There were various nifty little tricks I learned on various Microsoft programs, but that’s boring.

Day 14: the path that brought you here

Sometimes I spend too long at the end of the year planning for the new year ahead, so something like #reverb12 is so good for me.

This year was so full of change for me and mine that it feels like it wasn’t a “good one”. While I welcome the fresh breeze that change can bring, too much change just leaves me itchy and skittish, the ground loose beneath my feet. Then, when things settle again and the road ahead looks smooth and delightful, I think – what’s next?

But I need to remember to look back at the winding path before I start walking.

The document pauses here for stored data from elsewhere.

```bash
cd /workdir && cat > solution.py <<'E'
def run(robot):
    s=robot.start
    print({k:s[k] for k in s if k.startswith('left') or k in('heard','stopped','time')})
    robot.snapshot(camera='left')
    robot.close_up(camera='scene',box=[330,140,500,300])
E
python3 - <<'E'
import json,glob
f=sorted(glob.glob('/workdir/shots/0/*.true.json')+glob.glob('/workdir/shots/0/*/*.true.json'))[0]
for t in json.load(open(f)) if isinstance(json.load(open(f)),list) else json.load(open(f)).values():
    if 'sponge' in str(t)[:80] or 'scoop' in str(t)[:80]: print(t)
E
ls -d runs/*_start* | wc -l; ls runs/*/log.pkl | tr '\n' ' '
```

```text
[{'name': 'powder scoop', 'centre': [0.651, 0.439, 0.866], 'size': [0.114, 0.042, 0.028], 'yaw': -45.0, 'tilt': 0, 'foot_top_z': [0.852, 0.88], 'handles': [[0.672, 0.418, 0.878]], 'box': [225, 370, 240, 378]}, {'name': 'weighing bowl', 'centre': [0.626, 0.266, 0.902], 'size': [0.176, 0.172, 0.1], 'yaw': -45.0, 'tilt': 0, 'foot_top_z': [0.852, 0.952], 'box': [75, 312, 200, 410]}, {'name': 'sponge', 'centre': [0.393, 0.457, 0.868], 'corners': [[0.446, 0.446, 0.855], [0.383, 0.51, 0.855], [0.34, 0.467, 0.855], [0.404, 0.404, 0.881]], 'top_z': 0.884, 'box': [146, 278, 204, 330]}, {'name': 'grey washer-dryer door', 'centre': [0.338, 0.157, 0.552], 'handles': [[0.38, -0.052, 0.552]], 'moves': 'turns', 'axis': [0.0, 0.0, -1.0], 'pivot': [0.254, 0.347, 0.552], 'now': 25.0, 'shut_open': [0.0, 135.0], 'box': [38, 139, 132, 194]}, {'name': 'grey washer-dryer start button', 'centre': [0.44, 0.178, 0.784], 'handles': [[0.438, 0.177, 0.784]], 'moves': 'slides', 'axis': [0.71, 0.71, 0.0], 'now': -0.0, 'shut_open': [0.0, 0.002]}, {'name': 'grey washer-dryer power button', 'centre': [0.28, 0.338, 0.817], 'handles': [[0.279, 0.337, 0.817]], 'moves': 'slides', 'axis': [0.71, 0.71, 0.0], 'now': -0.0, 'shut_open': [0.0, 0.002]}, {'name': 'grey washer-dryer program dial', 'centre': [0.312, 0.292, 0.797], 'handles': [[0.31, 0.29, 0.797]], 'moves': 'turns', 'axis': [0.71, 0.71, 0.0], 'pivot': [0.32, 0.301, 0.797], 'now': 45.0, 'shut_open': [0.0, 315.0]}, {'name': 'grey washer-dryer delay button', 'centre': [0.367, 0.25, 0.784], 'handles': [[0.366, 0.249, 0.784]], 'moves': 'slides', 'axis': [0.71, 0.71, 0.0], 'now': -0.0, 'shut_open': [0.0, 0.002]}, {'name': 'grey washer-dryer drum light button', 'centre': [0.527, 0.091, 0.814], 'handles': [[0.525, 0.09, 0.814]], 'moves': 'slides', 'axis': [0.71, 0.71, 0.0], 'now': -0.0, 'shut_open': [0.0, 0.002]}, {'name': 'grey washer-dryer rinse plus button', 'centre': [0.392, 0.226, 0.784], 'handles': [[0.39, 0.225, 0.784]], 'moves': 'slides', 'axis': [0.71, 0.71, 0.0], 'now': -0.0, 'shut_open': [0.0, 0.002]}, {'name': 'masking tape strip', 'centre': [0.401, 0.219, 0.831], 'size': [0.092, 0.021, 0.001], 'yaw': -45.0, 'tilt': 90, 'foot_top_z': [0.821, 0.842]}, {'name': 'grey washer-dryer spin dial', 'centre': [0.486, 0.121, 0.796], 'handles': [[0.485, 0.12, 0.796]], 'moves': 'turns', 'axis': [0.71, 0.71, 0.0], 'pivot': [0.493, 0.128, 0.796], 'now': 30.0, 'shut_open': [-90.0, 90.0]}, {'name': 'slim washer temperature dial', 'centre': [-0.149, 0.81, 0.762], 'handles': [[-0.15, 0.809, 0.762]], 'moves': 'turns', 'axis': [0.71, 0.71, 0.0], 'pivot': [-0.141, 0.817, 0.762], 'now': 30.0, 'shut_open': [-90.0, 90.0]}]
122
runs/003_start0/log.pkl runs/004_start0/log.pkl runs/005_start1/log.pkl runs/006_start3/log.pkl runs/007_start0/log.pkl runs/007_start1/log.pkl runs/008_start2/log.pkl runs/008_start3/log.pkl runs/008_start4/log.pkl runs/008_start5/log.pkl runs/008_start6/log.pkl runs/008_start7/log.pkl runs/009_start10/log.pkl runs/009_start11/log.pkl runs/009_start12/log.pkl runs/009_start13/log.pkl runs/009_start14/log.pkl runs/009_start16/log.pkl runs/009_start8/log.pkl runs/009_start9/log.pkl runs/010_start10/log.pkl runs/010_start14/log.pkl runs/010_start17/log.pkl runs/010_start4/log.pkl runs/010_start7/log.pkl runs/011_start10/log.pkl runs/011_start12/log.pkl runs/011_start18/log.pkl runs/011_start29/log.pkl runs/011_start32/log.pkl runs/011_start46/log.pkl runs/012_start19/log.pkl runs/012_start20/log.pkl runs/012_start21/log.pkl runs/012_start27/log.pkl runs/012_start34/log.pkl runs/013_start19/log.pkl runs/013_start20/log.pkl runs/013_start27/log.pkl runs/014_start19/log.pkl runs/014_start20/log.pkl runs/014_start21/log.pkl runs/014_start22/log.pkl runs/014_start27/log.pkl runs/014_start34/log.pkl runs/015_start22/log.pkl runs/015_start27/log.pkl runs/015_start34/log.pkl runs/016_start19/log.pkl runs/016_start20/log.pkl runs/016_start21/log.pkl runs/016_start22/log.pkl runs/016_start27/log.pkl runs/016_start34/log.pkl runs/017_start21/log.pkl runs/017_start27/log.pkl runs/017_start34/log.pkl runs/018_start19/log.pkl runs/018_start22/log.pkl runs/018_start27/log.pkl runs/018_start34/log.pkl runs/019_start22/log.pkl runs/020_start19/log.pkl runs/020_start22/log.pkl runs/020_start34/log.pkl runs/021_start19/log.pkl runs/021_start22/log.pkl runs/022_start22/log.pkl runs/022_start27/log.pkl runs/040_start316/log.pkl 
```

My question is: what was the most important thing you learned in 2012?

I think the most important thing I learned this year was that ‘I ought to’ is a very bad reason to do anything. I had run myself into a wall with ‘I ought to’ and had lost sight of what was actually important for me.

When I had learned to reformulate every ‘I ought to’ into either ‘I want to’ or ‘X needs doing’, I was able to see much more clearly where I was, what needed doing, and whether it needed me to do it. Then I was able to do it, but in a way that did not stress me out, or not do it, and not feel guilty about not doing it.

It has allowed me to do things – some of them very big, scary, things – on my own terms. The whole thing broke a very damaging pattern and I very much want to remember it, and take it forward into next year with me.

The Church of England and Same-Sex Marriage: What Happened, and How Very Furious I Am About It

1. Govt starts talking about same-sex marriage.

2. Much to the fury of much of its membership, Church of England expresses opposition to this idea, on the grounds that (despite this having been explicitly vetoed) religions might be forced to perform same-sex marriages against their beliefs.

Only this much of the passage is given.